One of my students asked that I consider a question in this blog:
Specifically, is this the end of days? I have heard a number of students joke and comment about this, and I think the jokes and comments about the apocalypse do indicate a small underlying fear. Between the wildfires in Australia, the tornados in the south, the locusts in Eastern Africa currently, and now this virus … I can definitely see where they are coming from!
After I received that email, I saw that this question was being considered by many on line. Some sources reply to this question cautiously. Dr. Michael Brown, with the Evangelical Christian Post, writes:
My own understanding is that there will be massive upheaval before the end of the world, in the midst of which there will also be a mighty spiritual outpouring. But either way, what is clear to me is that we should not view the coronavirus as a prophesied, end-time plague.
But others are less cautious. In The Trumpet, Gerald Flurry writes:
Where is this leading? We are already experiencing the preliminary stages of what the Bible terms “great tribulation,” in which one third of the populations in America and other Israelitish nations will die—before being directly attacked by foreign enemies!
These horsemen of Revelation and the horses of Zechariah 6 are going to stampede over the Earth! God is already beginning to send a number of globe-rattling events our way! The Wuhan coronavirus and the other diseases breaking out today are only the beginning. He is going to let the world see where its evil ways are leading.
There is nothing new about this. When I was a young Christian in my teens, I never expected that I would ever grow up and marry, that I would ever have children, or a career. I knew–I knew–that the world was going to end very soon. I pored over the books of Revelation and Daniel, guided by M. R. deHaan and Hal Lindsey. However, it was Lindsey’s 1970 book The Late Great Planet Earth that most captured my young imagination.
Mr. Lindsey’s end-time vision was a twentieth century American application of premillennial Darbyite Dispensationalism–which is a mouthful! To unpack that phrase step by step: “premillenial” refers to a particular interpretation of Revelation 20:1-15, which speaks of a thousand-year reign of Christ on the earth. From early on, Christians read this in different ways. Some, such as Tertullian, insisted that John referred to a literal future thousand-year reign of Jesus following his return to earth–hence, premillennial (Against Marcion, 3:25). Others, such as Origen, considered John’s visions a metaphor for Christ’s spiritual reign rather than a literal description of future history–hence, amillennial (De Principiis 2.11.2-7). Augustine advocated a mediating position that for generations dominated Christian interpretation: he read the thousand years as depicting of the age of the church, after which God’s kingdom would be ushered in: that is, postmillenial (City of God 20.7).
In contemporary American Christianity, the literalism of Tertullian’s premillennial reading dominates.

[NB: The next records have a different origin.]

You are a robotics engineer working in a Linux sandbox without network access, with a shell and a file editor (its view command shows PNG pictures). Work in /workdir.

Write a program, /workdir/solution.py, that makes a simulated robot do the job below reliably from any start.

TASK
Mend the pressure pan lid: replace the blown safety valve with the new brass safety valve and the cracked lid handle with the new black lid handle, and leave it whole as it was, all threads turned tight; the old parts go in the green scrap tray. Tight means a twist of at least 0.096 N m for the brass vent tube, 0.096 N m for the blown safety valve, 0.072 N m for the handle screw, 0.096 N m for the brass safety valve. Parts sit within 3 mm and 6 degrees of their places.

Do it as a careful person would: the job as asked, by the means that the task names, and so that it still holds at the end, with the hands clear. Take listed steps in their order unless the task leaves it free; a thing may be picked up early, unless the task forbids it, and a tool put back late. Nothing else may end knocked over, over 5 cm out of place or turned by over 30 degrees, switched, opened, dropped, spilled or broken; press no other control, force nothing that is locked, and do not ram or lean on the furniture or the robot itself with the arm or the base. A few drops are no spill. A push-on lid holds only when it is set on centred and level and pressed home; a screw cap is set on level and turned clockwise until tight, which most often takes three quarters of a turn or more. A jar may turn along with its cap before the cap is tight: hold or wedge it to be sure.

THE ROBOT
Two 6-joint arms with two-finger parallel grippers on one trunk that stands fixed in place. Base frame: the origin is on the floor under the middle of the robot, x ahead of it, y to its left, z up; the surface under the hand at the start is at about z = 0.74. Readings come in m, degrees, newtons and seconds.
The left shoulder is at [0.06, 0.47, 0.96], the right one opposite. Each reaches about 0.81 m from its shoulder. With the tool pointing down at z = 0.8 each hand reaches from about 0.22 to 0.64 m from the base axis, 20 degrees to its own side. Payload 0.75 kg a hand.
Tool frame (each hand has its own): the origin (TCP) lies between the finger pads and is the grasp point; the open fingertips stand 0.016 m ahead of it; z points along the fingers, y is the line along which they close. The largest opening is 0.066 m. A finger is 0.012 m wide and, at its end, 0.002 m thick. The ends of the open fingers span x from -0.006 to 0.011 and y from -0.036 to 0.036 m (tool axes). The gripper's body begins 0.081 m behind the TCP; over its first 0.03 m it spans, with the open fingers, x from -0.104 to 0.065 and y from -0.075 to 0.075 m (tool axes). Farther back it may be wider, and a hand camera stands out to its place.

According to a 2010 study by the Pew Research Center, 41% of Americans surveyed expect Christ to return before 2050; among white Evangelicals, this number rises to 58%.
What about “Darbyite Dispensationalism”? In the 1830s John Nelson Darby, an Irish preacher in the Plymouth Brethren church, resolved the Bible’s conflicts and contradictions by dividing history into distinct periods called “Dispensations.” For example, the ritual laws and Sabbath laws of the Old Testament could be discounted as belonging to a previous dispensation, and hence no longer applying to Christians. This chain of dispensations extended into the future as well, culminating in a period of wrathful divine judgment from which true Christians would be spared. Long before Darby, in the late 17th century, the American Puritan leaders Increase and Cotton Mather had preached that the faithful would be delivered before the day of God’s wrath. But Darby placed that deliverance into a detailed description of future history, and transformed it into a miraculous, supernatural escape plan he called the “secret Rapture.” This idea was broadly disseminated by Cyrus Scofield through the detailed notes and charts in his extremely popular reference Bible, first published in 1909.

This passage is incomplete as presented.